00 Chevy Task Force Custom Parking Lights

A Smoother Visual Flow For Early Chevy Task Force Trucks

By “Rotten” Rodney Bauman – Photography by the Author

Sometimes it’s largely the little things that’ll separate a custom creation from a restrained restoration. As we might’ve mentioned last time, our ongoing 1955 second series Chevy truck project won’t be heavily customized. There’ll be a few custom touches here and there, however, which we’re hoping might take Chevy Task Force authorities by surprise. If we can just trigger some head scratching, we’ll consider that part of our mission accomplished.

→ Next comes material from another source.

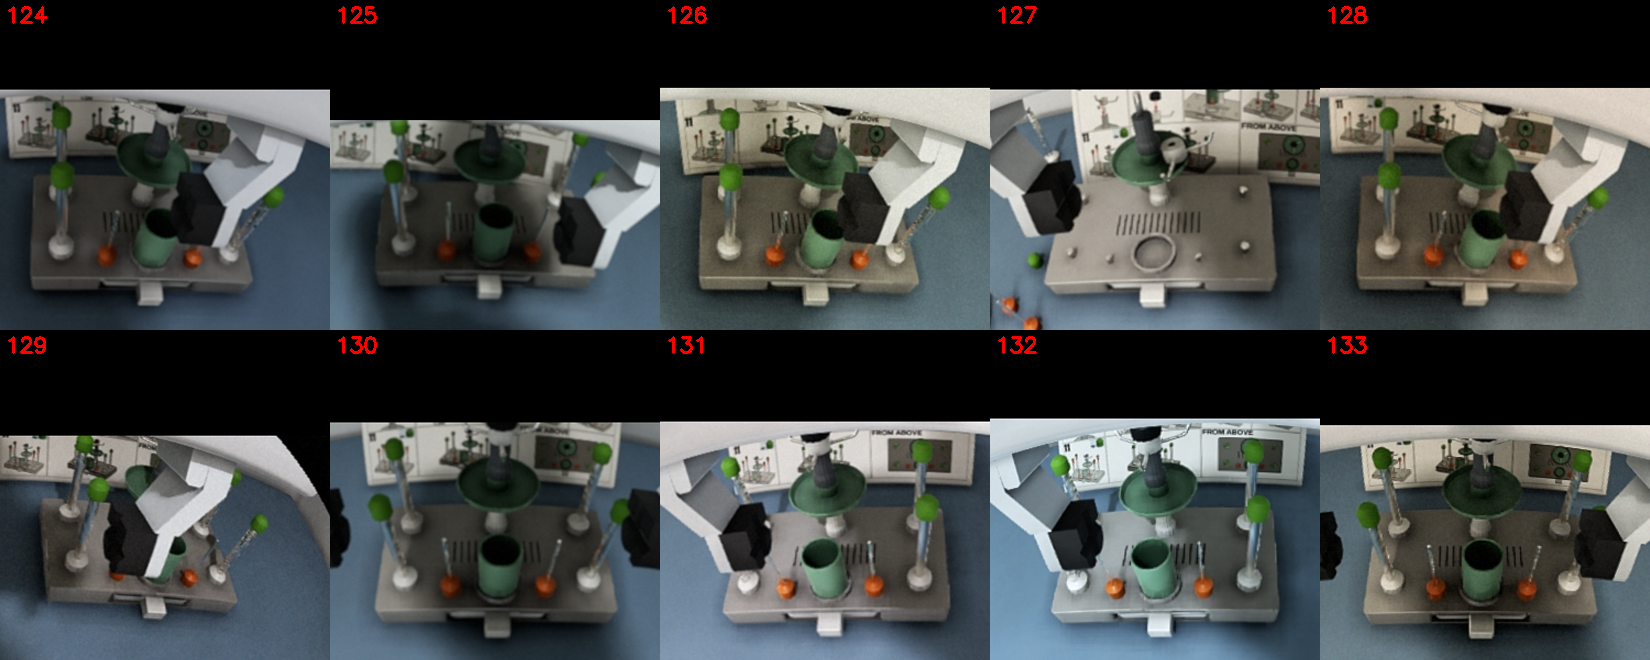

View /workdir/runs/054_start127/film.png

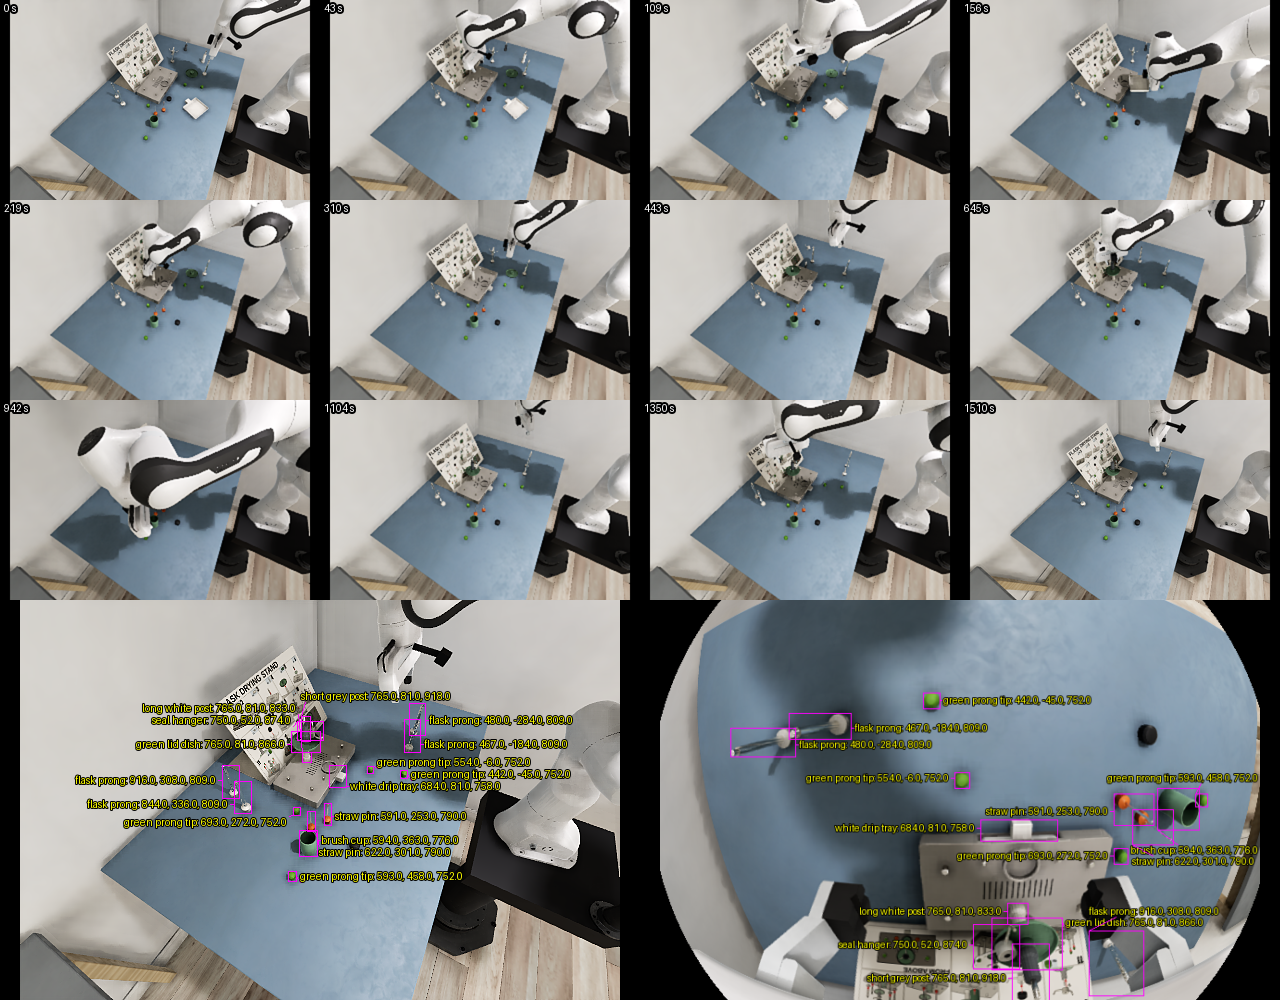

01 There’s nothing really wrong with the stock bullet-shaped parking lights
There’s nothing really wrong with the stock bullet-shaped parking lights. We know that Brothers Trucks stock new ones but this time that might be too easy.

To catch us up, we’re still in the body working phases of the build. With the cab in first-round primer we’re focused on a mix of original-equipment and reproduction panels with front fenders receiving attention at this time. While we’re working on fenders anyway, let’s go on and add another little custom touch.

02 A Smoother Visual Flow For Early Chevy Task Force Trucks
For now we’ll borrow bits and pieces from our own 1955 Olds. We’re thinking its reverse lights will flow nicely with the eyebrows of early Chevy Task Force fenders.

Read More: How To Make Custom Headlights For Your Hot Rod

Apart from two tiny glass lenses and their two related gaskets, we’ve already got the makings for smoother-appearing, less-recognizable parking light assemblies. If you’ve put in your time scrounging through older wrecking yards you might identify these as 1954-1955 Oldsmobile lights. If by chance you know them also as 1958 Chevy station wagon or sedan delivery, you’re good.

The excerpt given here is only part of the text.